Querem passar a serra no código

Marcos Sá Correa

Se este é mais um sinal do efeito, Severino, é preciso reconhecer que desta vez o governo saiu ganhando. O presidente Lula parece mais sóbrio, desde que a Câmara se lançou com a cara e a coragem na concorrência do populismo fanfarrão. Como se ele quisesse mostrar quem é mesmo o bronco em Brasília, outro dia, discursando de improviso, citou um livro: "Tudo o que você escreve ou pensa a seu próprio respeito é recebido no universo como oração. Se você pensa negativamente, o resultado será negativo. Se você pensa positivo, o resultado será positivo."
Trata-se de Semente da Vitória, manual do preparador físico Nuno Cobra, que prega a vida saudável com um decálogo cujo primeiro mandamento é dormir oito horas toda noite para acordar de manhã sem despertador. Lula se encantou com a história de um mendigo que virou empresário, por repetir todo dia, apesar do miserê, que se sentia feliz e próspero. Se funcionou com o mendigo, o presidente acha que tem tudo para dar certo com o Estado e até com o povo.
Na prática, todo governo acaba fazendo mais ou menos isso. Quem gosta de pessimismo, como Lula certamente lembre, é a oposição.

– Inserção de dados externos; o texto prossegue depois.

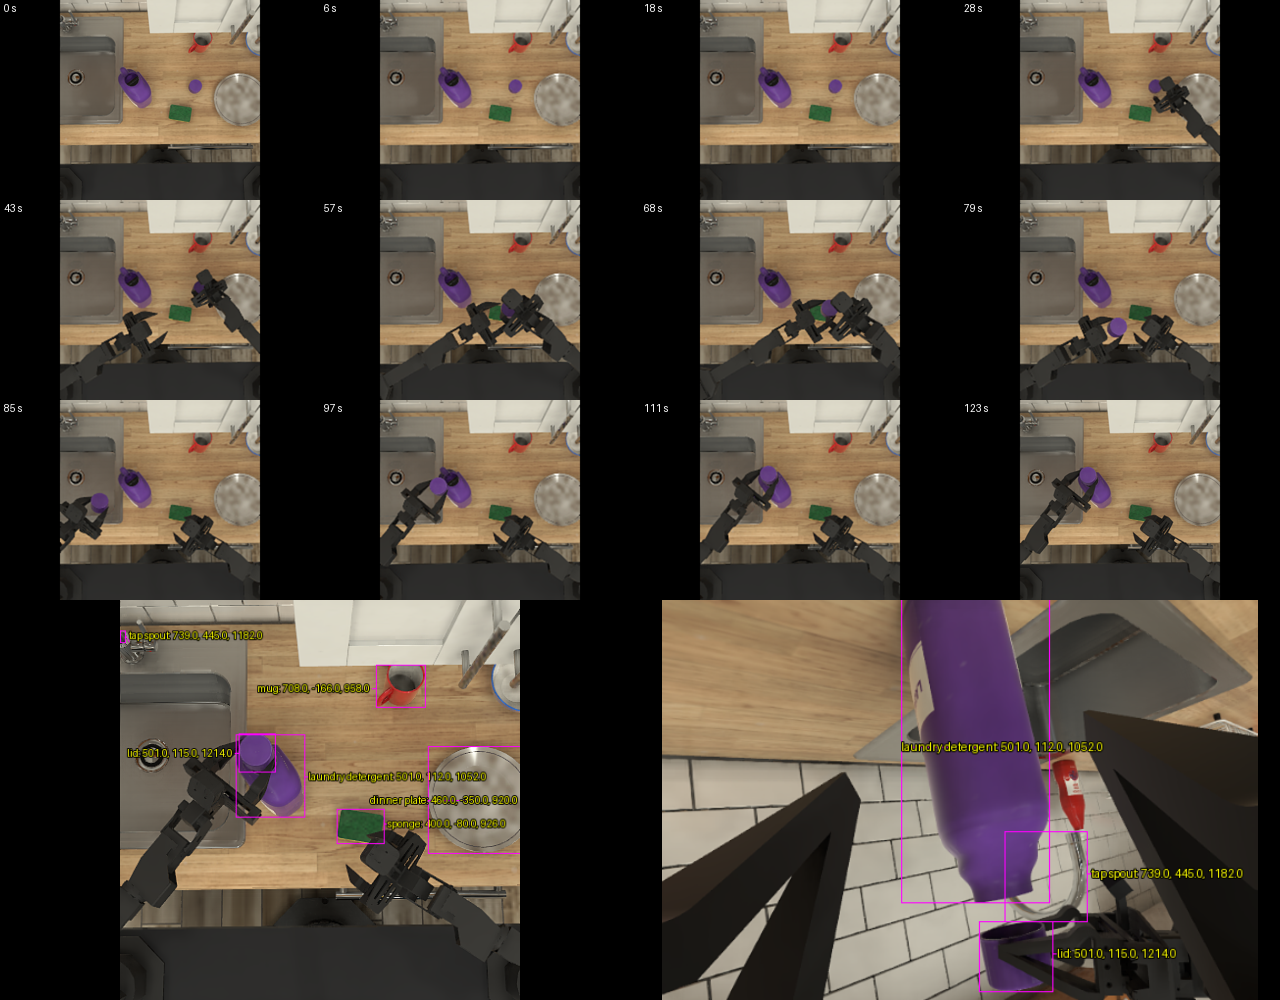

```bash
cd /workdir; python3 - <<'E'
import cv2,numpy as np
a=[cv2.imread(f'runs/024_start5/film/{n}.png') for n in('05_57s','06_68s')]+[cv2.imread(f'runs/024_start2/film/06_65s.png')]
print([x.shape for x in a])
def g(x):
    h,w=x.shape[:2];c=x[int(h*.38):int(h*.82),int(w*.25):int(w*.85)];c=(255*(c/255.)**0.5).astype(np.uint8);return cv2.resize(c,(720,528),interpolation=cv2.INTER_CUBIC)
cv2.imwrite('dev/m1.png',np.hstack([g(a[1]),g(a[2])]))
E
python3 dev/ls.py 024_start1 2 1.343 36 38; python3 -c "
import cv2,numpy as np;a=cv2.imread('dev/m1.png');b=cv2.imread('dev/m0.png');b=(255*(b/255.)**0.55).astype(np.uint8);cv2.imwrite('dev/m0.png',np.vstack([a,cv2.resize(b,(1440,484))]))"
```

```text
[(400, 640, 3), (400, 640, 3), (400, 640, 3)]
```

Mas agora que a velha fórmula vem com receita, não custa avisar que, em 500 anos, ela nunca deu certo na administração da natureza. Ao contrário, vacinou os brasileiros contra as preocupações ambientais, usando o antídoto que o historiador José Murilo de Carvalho chamou de "mito edênico".
Temos longa experiência nesse gênero de pensamento positivo.
Desde o navegador florentino, que viu pela primeira vez a Baía de Guanabara em 1502 como portal do paraíso terrestre. A exaltação da mata atlântica no carnaval. Passando pelo baiano Antônio Rocha Pita, que, há quase 300 anos, descrevendo na História da América Portuguesa o 'Terreal Paraíso descoberto", afirmou pela primeira vez que nossos bosques têm mais vida e nosso céu tem mais estrelas, como repete o Hino Nacional.
Resultado: o culto cívico do berço esplêndido isenta o brasileiro de maiores cuidados com a natureza, porque há séculos aqui se nasce sabendo que nossas florestas são inexauríveis. Até as motosserras cantam na Amazônia o estribilho do mito edênico: pode derrubar que tem muito. Foi assim que até nas reservas da região o desmatamento já levou 22 mil km2 de árvores - para não falar no resto.
E não adianta alegar que essas coisas acontecem lá no mato. Elas começam na capital da República, desde o tempo em que era no Rio. Foi lá que o presidente Epitácio Pessoa declarou em 1920 que o Brasil era o último país do mundo sem um código florestal; o presidente Artur Bernardes criou uma i comissão para estudar o assunto em 1926; o presidente Washington Luís apresentou um anteprojeto para criá-lo em 1930; o presidente Getúlio Vargas assinou-o em 1934; e os governos seguintes não mediam esforços para deixar o código na gaveta, até que o regime militar o reformasse em 1967.
No regime civil raramente passou uma legislatura sem que se tentasse no Congresso podar seus artigos, abrindo nas reservas o caminho para o boi, a soja e outros agentes do desenvolvimento. E agora querem roçá-lo no atacado. Com a Câmara de Severino Cavalcanti amotinada contra o governo Lula, penduraram-se no projeto de gestão das florestas públicas cachos de propostas contra o Código Florestal. E, ao contrário do que ocorreu com MP dos impostos, não há faixas em Brasília para pedir que os parlamentares não ponham a mão nas florestas. O que é um bom motivo para ser pessimista.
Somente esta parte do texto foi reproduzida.